I’ve had a lot to say on the retail sector of late (here on the S&P Retail etf XRT), here on Walmart, and here on Amazon’s effects on Department and apparel stores, oh and here). My view is simple, that its not just the wrecking ball that is AMZN wreaking havoc on retailers of late, but also possibly a U.S. consumer that is saving more, or feeling the adverse affect of higher gas at the pump, or leaning towards bigger ticket items like autos, that is weighing on them. Regardless of the reasons at this point, it’s important to note that outliers will always exist, bucking the apparent broad trend. One such stock, that aside from two sharp sell offs in the last year, is The Home Depot (HD), which earlier this week made a new all time high.
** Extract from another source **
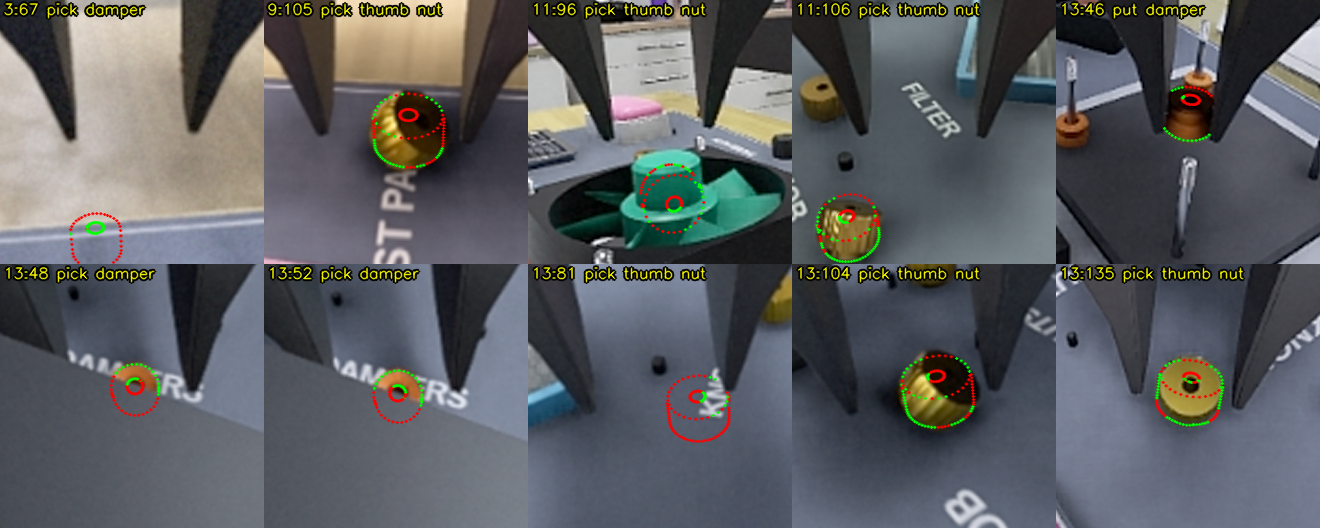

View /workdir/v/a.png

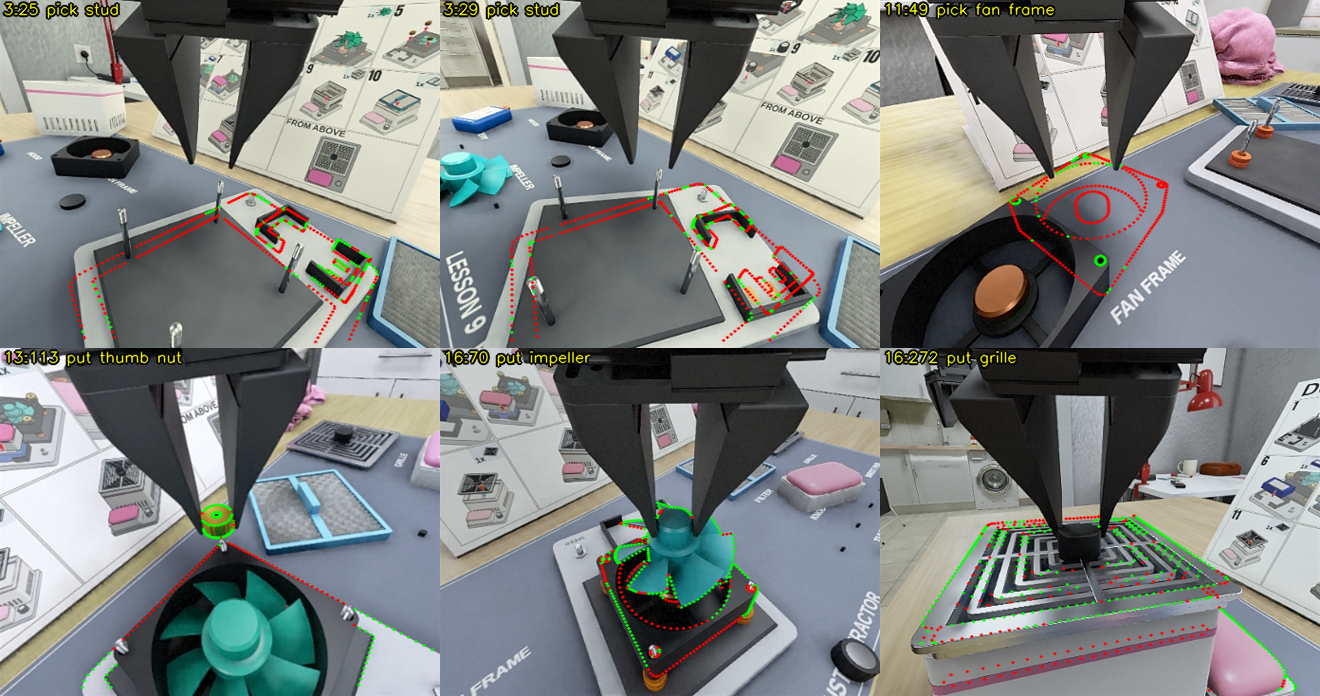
You could try to extrapolate the recent woes of department stores like Macy’s (M), home-goods stores like Bed Bath & Beyond (BBBY) or appliance seller Whirlpool (WHR) to HD, but it has only been broad market sell offs that have taken this stock down over the past year:
What’s obvious from the 1yr chart above is that the stock has found support at $110 and resistance at $135. The technical set up is pretty interesting, as the stock has made a nice base at prior highs for a month and half threatening a breakout. On the flip-side, if the company were to miss and guide down, there is little technical support until $130 and then $125:
As we head into HD’s Q1 results Tuesday before the market opens, it’s important to consider the implied move in the options market is about 3.5%, above the 2.5% average one day move over the last 4 quarters. HD has declined only 3 times following earnings over the last 12 quarters. Short dated options prices are not exactly that rich considering the earnings event, with 30 day at the money implied vol at 21%, up from the 2016 low of 15%, but down from the Feb high of 37%:
My Take into the Print: If I were long I might consider stock alternatives as the risk reward looks like one up, two down. But that doesn’t exactly mean that I think the stock is going down after the results, merely that the risks are skewed to the downside. So if I were positively disposed to play the stock for a breakout following their results, I would look to do so with defined risk. One of the main reasons for this stance is that prior market leaders like Disney (DIS), Nike (NKE) and Starbucks (SBUX), that all traded at premiums to their peers and the market, have all lagged the broad market and their respective groups in 2016. HD trades at nearly 25x trailing earnings, very near a 10 year high:
IN sum, the chart looks poised for a breakout on a beat and raise and the stock up in line with the implied move of $4.50 in the high $130s, but on a miss and guide down I see the stock down far more than the implied move, possibly as low as $125. For those inclined to be long, spending some premium and defining your risk seems like the way to play. So what’s the trade?
Trade Idea: HD ($133.60) Buy May 134 / 138 / 142 Call Butterfly for $1
- Buy 1 May 134 call for 2.50
- Sell 2 May 138 calls at .80 or 1.60 total
- Buy 1 May 142 call for 10 cents
Break-Even on May Expiration: Profits: up to 3 between 135 and 141 with max gain of 3 at 138, Break-even up just 1% from current levels. Losses: up to 1 between 134 and 135 & between 141 and 142, max loss of 1 below 134 and above 142 Rationale: While options prices appear cheap, they will lose a significant amount of extrinsic value after the earnings event. This trade structure looks to reduce premium outlay while targeting a move higher in line with the implied move while defining risk to the downside.